A mask is a grayscale weight (0–1) that tells a node where to act. This guide shows how to build one and wire it in. For what masks and selectors are, see Masks & Selectors (concepts).

The pattern

  1. Start from a heightmap.
  2. Run a selector to turn a terrain feature into a 0–1 mask.
  3. Optionally shape the mask (smooth, remap, combine).
  4. Wire the mask into the mask input port of a filter or erosion node.

Selectors

Each picks out a feature as a mask (Terrain Features/Selector):

  • SelectSlope — steep vs flat. SelectAngle — facing direction.
  • SelectGt / SelectInterval / SelectMidrange — by elevation threshold / band / mid-range.
  • SelectPulse, SelectCavities, SelectTransitions, SelectValley, SelectRivers, SelectInwardOutward, SelectBlobLog, SelectMultiband3 — feature-specific selectors.

Shaping & combining masks

  • Smooth or remap the selector output to soften hard edges before use.
  • CombineMask — union/intersect/difference two masks (Terrain Features/Mask Operations).
  • ScanMask — inspect/adjust mask coverage.

Applying the mask

The Hesiod node graph for masked smoothing: NoiseFbm feeds both the SmoothCpulse filter and a SelectSlope selector, and SelectSlope's output is wired into SmoothCpulse's mask input port.

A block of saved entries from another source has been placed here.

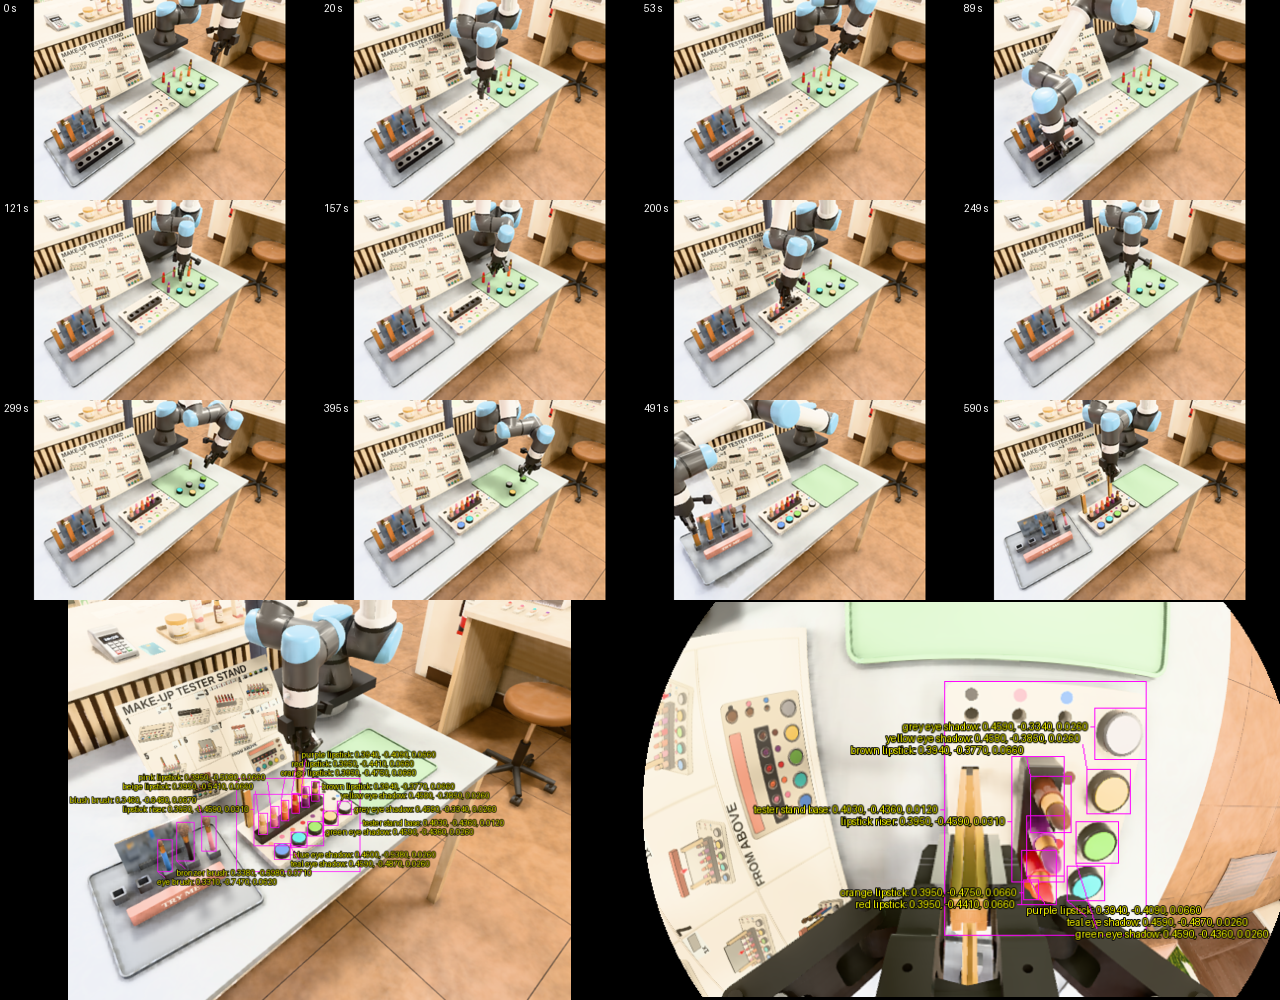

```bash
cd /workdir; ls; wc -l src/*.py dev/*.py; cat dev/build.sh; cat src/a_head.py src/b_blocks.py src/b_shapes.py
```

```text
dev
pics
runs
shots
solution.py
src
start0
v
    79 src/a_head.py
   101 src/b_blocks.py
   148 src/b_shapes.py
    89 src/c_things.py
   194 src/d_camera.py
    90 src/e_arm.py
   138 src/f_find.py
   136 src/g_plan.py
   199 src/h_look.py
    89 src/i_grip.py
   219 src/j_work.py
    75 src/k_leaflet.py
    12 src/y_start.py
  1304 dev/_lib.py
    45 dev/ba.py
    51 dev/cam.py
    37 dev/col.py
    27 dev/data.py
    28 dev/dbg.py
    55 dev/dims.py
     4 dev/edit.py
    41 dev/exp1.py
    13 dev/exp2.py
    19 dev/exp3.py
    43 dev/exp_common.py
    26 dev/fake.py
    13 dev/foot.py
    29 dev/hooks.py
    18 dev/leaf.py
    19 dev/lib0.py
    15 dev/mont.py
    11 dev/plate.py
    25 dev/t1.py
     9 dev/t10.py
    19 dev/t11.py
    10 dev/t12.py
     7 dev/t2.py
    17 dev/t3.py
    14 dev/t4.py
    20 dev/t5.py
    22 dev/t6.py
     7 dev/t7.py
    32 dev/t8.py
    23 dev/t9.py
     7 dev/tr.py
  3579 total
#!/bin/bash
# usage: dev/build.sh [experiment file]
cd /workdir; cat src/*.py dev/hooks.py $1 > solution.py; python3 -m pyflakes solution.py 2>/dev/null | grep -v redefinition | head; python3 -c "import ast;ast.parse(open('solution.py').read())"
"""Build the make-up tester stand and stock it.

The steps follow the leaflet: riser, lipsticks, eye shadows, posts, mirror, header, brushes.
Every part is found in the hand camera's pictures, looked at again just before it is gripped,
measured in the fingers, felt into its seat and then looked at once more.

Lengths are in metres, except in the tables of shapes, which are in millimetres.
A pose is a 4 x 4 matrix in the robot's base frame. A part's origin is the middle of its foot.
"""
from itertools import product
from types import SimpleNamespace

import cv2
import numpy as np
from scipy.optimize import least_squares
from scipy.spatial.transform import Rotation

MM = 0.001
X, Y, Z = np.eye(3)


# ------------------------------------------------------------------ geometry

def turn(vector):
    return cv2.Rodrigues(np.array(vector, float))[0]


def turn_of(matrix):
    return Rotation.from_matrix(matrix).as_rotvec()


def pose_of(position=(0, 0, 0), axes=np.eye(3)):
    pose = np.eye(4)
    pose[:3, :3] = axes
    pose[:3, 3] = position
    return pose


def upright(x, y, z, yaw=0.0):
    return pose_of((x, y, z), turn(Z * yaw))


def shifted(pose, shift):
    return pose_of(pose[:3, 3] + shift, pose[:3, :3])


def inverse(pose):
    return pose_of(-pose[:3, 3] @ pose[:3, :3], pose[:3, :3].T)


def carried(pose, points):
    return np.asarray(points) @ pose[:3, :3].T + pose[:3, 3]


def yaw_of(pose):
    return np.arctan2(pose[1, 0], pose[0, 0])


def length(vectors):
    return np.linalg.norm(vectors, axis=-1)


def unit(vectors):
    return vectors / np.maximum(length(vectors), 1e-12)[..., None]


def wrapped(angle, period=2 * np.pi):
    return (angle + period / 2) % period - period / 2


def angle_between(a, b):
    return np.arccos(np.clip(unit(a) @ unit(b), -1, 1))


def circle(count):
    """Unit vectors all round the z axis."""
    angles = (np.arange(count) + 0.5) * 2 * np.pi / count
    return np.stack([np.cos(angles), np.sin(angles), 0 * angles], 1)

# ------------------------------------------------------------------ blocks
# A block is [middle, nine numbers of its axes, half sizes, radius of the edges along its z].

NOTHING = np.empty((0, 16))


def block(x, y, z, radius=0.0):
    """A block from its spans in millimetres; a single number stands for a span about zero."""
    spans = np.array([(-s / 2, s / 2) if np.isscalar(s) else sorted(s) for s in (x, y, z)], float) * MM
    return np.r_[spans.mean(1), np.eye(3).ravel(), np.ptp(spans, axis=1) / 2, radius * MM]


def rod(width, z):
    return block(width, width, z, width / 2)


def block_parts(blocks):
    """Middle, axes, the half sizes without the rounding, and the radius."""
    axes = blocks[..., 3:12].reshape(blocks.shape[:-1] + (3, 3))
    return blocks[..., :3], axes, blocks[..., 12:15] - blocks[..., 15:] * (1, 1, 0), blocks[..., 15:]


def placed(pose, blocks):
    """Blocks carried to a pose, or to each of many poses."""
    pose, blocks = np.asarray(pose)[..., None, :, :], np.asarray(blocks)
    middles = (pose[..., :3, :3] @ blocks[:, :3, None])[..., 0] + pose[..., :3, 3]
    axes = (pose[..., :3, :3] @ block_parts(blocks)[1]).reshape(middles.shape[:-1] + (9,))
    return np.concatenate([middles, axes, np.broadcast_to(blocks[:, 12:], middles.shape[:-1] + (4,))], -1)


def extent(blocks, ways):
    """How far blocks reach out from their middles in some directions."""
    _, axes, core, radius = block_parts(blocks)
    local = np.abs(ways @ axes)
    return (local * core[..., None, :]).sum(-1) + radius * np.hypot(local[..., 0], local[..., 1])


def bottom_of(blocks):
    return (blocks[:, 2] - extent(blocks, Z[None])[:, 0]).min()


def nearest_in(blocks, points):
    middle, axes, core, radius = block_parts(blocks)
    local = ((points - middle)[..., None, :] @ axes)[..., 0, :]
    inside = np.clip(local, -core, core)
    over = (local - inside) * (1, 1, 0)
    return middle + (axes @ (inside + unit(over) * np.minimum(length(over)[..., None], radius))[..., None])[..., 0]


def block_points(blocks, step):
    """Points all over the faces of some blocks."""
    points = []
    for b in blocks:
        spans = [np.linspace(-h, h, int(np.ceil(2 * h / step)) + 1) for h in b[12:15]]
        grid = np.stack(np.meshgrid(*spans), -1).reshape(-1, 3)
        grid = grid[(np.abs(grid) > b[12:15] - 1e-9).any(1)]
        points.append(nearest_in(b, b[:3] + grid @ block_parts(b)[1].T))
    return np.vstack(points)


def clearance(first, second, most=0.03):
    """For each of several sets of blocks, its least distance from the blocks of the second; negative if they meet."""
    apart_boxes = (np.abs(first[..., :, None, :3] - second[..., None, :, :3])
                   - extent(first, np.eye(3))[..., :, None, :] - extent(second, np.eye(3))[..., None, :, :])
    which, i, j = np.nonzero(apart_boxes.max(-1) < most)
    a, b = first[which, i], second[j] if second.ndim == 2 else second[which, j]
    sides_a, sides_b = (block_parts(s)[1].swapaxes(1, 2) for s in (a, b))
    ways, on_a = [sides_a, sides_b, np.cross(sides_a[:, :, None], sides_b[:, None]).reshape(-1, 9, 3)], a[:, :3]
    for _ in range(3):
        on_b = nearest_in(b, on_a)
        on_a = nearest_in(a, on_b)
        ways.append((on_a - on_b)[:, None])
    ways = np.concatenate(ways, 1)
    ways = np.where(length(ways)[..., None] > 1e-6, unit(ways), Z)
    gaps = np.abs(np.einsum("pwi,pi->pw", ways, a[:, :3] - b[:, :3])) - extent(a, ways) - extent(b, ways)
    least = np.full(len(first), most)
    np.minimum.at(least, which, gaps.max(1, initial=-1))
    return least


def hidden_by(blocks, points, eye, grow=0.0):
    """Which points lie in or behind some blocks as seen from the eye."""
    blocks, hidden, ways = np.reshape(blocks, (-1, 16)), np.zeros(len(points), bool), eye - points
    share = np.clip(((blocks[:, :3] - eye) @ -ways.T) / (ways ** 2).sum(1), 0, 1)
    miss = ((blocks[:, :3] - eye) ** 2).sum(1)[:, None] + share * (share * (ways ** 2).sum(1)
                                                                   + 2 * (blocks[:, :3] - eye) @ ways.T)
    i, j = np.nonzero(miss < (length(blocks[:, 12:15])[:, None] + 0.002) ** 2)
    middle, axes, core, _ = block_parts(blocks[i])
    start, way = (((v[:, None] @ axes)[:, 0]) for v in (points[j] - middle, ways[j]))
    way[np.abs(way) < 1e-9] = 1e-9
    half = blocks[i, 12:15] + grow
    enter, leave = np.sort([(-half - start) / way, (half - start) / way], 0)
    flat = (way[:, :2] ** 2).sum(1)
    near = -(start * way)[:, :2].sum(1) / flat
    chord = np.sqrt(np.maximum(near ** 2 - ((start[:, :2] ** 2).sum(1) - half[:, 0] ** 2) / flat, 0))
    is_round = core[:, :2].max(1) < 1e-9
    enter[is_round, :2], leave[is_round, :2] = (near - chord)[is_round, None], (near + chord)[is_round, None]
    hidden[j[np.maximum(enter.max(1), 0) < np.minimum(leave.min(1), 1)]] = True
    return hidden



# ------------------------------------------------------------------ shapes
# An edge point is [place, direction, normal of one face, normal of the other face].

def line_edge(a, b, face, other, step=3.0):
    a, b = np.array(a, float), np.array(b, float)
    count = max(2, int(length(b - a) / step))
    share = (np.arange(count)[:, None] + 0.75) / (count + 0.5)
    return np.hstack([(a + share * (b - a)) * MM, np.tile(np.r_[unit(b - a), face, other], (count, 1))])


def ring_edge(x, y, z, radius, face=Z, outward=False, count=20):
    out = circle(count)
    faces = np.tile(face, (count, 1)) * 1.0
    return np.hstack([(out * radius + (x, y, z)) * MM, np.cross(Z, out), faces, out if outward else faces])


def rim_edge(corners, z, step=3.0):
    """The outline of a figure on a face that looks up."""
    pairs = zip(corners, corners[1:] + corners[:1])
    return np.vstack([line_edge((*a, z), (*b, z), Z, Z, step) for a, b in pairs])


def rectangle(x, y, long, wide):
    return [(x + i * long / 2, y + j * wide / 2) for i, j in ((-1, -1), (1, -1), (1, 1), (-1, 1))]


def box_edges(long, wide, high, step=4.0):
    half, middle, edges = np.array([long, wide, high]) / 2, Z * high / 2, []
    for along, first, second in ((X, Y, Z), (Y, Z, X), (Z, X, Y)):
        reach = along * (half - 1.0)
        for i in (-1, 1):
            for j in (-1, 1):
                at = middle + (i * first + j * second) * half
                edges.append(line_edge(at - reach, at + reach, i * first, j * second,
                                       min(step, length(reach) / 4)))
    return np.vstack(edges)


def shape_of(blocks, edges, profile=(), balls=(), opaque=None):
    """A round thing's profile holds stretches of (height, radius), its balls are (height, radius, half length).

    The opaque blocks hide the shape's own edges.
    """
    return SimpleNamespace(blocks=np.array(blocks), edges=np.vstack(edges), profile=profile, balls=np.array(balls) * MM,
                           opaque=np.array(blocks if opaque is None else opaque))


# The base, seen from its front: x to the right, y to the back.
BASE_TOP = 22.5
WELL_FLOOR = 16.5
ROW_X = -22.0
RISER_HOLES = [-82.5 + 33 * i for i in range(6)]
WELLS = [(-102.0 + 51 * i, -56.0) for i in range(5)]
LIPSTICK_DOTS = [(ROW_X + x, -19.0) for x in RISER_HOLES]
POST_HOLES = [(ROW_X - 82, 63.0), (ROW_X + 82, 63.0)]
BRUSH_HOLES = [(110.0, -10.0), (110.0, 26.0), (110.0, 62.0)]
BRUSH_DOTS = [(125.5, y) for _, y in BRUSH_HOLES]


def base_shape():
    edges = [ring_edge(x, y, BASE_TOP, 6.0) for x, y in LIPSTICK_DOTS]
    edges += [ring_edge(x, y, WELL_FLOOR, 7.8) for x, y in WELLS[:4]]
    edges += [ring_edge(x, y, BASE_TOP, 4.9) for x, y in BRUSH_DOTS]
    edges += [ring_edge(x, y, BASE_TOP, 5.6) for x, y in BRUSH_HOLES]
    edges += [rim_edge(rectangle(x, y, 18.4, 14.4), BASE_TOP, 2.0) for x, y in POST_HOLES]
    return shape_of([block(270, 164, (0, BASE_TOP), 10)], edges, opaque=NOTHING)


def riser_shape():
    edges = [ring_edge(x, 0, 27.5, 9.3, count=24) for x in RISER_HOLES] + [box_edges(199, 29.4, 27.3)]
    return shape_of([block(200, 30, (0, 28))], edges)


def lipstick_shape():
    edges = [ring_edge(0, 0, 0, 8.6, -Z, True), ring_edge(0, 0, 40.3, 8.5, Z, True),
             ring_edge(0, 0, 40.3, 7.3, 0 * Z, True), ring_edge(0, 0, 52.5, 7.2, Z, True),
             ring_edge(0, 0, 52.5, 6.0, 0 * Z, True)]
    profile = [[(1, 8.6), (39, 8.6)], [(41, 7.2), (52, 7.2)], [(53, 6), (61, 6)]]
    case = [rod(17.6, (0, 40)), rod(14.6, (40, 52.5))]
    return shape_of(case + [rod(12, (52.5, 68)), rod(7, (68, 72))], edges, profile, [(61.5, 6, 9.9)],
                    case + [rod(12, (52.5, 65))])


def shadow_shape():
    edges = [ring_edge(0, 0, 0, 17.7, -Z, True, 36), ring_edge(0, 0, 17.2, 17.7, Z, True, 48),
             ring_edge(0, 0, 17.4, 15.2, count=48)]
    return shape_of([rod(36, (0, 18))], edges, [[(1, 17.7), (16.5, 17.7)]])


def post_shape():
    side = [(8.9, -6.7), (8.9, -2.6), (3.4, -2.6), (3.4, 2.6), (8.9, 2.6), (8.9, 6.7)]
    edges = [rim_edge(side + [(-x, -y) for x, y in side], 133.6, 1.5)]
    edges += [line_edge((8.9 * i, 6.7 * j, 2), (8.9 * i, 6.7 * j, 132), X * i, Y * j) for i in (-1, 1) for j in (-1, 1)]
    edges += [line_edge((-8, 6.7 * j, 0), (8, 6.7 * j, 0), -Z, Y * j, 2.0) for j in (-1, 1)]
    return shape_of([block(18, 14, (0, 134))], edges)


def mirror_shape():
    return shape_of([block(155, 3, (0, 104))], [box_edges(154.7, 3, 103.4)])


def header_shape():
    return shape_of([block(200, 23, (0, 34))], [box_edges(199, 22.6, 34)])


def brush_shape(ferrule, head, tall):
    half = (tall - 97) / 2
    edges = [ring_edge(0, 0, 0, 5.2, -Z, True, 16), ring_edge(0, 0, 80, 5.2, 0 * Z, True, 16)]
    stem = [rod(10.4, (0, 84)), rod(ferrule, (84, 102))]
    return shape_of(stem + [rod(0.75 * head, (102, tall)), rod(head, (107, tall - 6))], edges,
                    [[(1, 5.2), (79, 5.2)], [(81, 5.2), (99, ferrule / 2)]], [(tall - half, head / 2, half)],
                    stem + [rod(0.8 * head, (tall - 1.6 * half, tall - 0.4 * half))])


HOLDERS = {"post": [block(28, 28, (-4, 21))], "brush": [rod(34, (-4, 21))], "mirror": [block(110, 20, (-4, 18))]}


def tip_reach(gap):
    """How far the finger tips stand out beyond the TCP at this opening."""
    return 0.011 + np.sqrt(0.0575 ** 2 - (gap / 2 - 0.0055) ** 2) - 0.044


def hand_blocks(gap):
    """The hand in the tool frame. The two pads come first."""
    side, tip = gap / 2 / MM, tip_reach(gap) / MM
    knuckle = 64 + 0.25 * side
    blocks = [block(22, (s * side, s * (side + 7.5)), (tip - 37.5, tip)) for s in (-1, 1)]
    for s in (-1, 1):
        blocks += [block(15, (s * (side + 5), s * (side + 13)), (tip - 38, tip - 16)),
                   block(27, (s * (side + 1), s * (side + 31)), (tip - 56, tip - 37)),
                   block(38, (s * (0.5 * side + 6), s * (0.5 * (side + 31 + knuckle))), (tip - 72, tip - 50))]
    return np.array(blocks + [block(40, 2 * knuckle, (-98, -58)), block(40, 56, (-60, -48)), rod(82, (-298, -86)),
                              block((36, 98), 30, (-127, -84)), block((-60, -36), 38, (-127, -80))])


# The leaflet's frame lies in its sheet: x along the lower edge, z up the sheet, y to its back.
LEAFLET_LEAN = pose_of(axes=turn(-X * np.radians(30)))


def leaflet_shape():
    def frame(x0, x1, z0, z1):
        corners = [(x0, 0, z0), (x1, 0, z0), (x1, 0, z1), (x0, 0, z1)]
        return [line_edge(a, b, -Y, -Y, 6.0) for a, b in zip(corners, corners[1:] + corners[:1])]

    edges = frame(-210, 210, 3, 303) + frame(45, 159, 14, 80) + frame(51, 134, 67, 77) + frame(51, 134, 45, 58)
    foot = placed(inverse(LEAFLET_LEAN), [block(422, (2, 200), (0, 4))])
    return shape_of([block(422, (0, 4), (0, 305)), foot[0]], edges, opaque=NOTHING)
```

The 3D viewport shows the smoothed result and the SmoothCpulse settings panel is open on the right. NoiseFbm → SmoothCpulse, with SelectSlope → SmoothCpulse.mask. Source graph: masks-applied.hsd — and masks-unmasked.hsd for the no-mask comparison.

Feed the mask into a node's mask input port — for example, confine HydraulicParticle to steep terrain by driving its mask from SelectSlope. See Erosion for masked-erosion recipes and Texturing for soil masks.